La victoire éclatante du Paris Saint-Germain en finale de la Ligue des champions a été ternie par des incidents regrettables. Des manifestations de joie ont dégénéré, conduisant à des violences à travers le pays, et suscitant des réactions vives au sein de la classe politique. Clémence Guetté, députée LFI, a vivement critiqué le comportement des forces de l’ordre, affirmant qu'elles ont « chargé des gens qui ne commettaient aucun débordement ». Dans un post sur X, elle a déclaré : « Ils ont tiré des grenades sur des familles, sur des jeunes simplement rassemblés ». Elle appelle aujourd'hui à une révision complète de la doctrine du maintien de l'ordre, surtout lors des grands événements, rapporte Le Monde.
En réponse, Jordan Bardella, président du Rassemblement National, a accusé Guetté de soutenir ceux qui détruisent le bien d'autrui, critiquant ce qu'il appelle une « inversion des valeurs ». Dans un tweet, il a averti : « La violence ne peut être justifiée sous le prétexte de la fête ». Marine Le Pen, également du RN, a déploré : « C'est un phénomène unique à la France, où la joie collective d'une victoire peut se transformer en émeute », comme l'indique France Info.
Manuel Bompard, coordinateur national de LFI, a quant à lui reconnu que les événements de la nuit ne sont pas acceptables, mais a évoqué des solutions alternatives, suggérant que des fanzones auraient permis de canaliser les célébrations, comme le rapporte France TV Info.

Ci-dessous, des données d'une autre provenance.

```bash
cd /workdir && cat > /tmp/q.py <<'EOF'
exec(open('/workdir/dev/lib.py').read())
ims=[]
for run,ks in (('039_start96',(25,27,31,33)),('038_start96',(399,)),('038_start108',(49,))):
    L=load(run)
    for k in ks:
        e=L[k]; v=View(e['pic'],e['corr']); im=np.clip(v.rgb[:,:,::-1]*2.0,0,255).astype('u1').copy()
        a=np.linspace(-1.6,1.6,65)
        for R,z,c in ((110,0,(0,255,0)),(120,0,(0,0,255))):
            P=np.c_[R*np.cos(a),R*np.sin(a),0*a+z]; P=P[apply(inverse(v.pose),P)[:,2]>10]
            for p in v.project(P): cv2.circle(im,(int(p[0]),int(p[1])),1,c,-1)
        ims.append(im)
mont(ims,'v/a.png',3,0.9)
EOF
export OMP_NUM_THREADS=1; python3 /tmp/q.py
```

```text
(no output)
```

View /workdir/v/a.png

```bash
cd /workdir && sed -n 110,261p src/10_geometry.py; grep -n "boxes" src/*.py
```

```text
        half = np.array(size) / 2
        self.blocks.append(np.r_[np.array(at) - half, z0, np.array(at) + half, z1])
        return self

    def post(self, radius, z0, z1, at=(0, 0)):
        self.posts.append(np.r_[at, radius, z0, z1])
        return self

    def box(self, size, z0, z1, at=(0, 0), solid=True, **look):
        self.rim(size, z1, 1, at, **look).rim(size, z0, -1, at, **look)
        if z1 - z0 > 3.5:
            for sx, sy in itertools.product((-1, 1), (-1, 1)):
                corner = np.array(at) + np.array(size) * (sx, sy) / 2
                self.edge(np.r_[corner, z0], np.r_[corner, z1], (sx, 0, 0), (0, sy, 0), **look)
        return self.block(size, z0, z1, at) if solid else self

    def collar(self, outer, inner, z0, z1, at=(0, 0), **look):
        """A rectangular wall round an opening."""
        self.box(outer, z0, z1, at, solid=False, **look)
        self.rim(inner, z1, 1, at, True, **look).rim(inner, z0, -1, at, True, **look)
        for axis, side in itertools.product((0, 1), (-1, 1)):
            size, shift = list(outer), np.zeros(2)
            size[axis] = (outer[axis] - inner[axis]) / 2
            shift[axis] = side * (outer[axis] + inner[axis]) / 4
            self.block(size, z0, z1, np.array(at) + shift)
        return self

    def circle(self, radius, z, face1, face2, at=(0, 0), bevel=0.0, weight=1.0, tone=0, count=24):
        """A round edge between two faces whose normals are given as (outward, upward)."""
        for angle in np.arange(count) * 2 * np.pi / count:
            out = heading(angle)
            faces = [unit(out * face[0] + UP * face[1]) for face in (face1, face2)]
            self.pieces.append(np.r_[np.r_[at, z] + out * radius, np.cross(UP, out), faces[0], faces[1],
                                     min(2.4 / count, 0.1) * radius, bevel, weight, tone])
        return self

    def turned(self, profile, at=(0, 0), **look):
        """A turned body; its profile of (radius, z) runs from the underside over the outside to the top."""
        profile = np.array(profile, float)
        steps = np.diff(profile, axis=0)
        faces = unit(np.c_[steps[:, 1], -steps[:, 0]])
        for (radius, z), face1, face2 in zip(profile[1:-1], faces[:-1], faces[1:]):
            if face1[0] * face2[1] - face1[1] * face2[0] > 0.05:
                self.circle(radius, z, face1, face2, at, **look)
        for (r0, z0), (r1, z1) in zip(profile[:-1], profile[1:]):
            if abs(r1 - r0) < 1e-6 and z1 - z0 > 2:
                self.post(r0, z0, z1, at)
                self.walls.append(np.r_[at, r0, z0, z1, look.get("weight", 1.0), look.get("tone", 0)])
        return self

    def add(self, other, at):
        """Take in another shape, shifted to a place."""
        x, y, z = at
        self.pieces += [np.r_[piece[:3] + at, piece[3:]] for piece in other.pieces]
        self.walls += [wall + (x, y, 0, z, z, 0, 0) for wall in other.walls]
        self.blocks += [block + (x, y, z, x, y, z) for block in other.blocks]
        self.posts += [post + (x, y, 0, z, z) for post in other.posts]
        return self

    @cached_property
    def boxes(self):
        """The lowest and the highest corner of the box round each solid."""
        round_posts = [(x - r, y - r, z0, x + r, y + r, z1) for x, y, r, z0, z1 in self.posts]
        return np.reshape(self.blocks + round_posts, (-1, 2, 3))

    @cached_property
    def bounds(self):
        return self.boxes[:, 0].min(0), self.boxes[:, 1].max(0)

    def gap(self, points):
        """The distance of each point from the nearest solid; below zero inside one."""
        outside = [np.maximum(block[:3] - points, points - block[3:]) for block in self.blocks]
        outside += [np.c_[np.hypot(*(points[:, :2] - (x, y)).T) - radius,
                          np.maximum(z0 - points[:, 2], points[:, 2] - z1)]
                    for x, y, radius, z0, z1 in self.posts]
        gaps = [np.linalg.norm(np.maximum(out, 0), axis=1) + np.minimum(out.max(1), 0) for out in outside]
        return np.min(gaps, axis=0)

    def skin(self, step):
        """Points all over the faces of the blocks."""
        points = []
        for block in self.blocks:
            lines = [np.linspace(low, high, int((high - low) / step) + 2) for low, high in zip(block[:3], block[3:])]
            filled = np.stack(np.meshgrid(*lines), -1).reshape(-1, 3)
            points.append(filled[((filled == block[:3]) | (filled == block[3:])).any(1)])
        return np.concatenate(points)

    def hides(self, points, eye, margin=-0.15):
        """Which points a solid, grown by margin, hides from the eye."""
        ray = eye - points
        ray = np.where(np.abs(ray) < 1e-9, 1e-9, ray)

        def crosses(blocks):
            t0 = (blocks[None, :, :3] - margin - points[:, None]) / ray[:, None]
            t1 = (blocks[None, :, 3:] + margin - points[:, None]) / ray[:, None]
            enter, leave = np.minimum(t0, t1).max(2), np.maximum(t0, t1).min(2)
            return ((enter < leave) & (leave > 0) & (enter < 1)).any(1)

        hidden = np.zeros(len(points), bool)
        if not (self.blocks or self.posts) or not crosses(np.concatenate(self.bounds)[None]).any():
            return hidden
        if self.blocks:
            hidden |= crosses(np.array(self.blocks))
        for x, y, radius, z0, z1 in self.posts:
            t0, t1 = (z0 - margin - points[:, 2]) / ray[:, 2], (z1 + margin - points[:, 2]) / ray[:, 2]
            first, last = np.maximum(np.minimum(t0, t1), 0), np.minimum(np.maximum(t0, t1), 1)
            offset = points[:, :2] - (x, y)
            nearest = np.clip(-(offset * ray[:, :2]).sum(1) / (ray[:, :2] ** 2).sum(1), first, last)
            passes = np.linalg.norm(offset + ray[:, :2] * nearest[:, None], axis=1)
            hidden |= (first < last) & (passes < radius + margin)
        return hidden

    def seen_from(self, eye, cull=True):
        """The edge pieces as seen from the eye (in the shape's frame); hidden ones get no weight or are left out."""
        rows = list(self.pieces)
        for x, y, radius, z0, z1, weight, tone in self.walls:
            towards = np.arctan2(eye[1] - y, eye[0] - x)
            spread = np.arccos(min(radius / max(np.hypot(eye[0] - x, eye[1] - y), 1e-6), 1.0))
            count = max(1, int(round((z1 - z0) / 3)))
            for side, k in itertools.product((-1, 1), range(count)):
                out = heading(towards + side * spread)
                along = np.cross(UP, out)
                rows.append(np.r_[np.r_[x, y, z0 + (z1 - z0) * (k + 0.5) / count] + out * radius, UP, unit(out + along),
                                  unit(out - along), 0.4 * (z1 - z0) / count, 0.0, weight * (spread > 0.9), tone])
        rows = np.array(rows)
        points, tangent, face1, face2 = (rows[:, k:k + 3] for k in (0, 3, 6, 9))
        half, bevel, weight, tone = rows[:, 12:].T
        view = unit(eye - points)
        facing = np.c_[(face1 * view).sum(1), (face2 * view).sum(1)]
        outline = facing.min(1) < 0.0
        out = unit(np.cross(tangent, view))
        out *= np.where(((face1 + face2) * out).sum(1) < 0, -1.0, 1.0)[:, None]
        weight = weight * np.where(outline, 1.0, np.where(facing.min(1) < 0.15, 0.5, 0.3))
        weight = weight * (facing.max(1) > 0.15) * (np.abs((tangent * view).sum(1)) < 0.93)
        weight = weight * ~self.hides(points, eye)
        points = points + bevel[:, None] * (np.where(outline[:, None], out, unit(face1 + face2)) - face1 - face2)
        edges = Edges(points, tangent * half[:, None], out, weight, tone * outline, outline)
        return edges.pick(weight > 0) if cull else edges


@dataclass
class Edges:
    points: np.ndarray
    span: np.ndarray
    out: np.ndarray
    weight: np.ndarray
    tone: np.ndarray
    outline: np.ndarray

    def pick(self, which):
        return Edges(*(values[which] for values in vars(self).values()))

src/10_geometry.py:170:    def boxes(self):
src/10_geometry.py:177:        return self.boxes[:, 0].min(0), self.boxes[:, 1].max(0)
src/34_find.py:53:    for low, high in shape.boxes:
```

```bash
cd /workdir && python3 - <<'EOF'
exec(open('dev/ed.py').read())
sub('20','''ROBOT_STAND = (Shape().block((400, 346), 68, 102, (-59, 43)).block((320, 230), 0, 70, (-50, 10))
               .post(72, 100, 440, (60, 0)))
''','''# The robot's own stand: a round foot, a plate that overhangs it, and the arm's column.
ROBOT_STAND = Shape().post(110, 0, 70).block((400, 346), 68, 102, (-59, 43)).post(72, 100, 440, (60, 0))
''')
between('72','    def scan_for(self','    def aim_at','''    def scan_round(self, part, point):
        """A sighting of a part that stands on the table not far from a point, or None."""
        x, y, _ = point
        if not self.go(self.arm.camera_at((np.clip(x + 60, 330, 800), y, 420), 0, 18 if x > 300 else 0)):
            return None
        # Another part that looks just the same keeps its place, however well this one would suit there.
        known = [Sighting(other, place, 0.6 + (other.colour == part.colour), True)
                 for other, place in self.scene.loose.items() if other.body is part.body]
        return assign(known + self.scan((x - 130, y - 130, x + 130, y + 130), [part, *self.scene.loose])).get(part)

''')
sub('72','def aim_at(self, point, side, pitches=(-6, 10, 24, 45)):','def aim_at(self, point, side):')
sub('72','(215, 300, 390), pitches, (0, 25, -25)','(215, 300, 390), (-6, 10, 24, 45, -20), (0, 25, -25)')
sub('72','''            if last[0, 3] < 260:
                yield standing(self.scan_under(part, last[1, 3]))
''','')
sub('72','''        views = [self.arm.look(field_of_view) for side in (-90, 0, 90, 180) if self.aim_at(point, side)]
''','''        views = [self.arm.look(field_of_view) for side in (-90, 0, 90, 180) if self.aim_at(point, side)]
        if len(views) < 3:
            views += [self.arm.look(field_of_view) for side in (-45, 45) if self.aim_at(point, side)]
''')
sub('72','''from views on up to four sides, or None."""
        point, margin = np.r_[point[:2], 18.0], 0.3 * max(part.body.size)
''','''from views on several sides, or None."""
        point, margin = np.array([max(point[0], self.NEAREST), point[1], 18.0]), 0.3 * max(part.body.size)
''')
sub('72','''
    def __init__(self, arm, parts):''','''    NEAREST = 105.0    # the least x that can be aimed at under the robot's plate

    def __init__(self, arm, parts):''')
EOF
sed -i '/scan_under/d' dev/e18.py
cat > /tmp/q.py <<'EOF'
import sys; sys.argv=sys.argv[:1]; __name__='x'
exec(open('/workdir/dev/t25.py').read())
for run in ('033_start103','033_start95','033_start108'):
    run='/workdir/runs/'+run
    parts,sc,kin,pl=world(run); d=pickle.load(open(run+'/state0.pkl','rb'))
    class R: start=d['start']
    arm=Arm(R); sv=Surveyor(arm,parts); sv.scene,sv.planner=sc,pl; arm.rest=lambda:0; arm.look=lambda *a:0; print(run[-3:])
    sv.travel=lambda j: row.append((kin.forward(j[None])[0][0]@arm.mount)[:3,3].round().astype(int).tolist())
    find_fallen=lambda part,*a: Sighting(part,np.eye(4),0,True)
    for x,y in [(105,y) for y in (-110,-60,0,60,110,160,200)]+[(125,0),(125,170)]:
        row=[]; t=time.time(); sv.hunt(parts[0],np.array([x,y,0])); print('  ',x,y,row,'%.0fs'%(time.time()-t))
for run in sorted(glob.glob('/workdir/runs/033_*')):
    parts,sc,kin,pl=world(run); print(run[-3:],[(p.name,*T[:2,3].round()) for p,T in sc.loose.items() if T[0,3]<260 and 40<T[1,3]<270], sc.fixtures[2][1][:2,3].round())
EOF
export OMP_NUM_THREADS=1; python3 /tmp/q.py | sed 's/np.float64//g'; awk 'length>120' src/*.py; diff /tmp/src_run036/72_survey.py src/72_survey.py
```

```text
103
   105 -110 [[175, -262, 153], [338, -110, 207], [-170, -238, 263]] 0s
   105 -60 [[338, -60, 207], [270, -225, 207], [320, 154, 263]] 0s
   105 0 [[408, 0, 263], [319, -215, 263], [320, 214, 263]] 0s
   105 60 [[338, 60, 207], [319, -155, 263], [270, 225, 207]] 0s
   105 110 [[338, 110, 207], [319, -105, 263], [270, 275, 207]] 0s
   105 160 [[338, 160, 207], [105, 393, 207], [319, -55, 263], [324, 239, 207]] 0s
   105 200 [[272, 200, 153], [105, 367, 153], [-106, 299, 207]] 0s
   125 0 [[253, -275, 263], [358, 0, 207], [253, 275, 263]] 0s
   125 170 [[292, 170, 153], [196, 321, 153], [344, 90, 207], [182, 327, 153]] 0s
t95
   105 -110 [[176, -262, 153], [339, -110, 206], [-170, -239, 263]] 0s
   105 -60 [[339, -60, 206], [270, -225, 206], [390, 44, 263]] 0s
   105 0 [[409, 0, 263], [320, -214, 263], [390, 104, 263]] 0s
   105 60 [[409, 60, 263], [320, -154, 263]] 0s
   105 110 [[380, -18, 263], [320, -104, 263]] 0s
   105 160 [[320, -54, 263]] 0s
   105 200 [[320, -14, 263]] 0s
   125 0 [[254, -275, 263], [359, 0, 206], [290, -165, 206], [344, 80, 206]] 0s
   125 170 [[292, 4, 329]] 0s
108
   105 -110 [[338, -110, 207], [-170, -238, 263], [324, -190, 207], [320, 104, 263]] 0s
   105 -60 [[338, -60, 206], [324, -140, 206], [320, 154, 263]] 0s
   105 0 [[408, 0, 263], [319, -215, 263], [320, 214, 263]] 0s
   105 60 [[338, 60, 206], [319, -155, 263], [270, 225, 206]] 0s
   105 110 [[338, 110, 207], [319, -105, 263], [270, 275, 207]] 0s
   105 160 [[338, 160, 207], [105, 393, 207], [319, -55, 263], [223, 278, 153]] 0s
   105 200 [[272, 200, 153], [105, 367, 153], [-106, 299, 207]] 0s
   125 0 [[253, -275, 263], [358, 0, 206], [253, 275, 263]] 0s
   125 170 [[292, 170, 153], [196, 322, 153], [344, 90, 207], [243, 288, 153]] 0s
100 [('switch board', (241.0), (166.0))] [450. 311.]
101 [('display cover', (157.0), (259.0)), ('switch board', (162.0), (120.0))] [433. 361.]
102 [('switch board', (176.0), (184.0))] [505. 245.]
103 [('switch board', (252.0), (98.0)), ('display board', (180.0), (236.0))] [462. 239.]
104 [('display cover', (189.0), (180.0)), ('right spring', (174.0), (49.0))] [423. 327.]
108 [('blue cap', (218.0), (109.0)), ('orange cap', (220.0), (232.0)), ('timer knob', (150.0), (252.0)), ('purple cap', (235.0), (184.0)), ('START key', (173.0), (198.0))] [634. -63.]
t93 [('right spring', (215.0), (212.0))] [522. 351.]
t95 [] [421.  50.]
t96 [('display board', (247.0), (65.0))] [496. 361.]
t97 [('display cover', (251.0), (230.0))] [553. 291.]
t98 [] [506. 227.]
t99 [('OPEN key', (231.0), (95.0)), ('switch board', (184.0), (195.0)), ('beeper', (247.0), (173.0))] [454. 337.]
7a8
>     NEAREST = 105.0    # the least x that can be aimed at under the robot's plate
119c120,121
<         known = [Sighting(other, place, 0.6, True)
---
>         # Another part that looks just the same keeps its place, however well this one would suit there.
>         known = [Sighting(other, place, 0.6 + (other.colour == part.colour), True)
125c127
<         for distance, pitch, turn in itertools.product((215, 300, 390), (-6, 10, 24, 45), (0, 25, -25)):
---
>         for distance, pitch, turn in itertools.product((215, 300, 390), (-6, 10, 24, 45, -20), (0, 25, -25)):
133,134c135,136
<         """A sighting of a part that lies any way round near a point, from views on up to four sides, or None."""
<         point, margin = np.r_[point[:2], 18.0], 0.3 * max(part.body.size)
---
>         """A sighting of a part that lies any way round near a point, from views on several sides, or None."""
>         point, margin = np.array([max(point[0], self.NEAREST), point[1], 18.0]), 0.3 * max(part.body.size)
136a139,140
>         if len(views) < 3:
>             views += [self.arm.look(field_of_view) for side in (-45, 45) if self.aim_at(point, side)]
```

Les réactions politiques sont néanmoins inégales. Alors que certains, tels que Valérie Pécresse, présidente de la région Île-de-France, appellent à des sanctions exemplaires, d'autres leaders restent silencieux pour éviter de stigmatiser les manifestants. Emmanuel Macron a félicité l’équipe sans aborder les incidents, ce qui soulève des interrogations sur la perception des violences dans un contexte de célébration, en accord avec les observations de Le Parisien.
Fallait-il mieux encadrer la fête ?
Ce débat met en lumière des points de vue divergents sur la gestion de la sécurité lors de tels événements. D’un côté, la nécessité de célébrer en toute sécurité ; de l’autre, la question de l’usage disproportionné de la force par les autorités. La situation actuelle pourrait-elle inciter à une réévaluation des politiques d’encadrement des événements festifs ? Nulle doute que les réformes apportées pour améliorer la sécurité lors de futures célébrations seront au cœur des discussions politiques dans les jours à venir.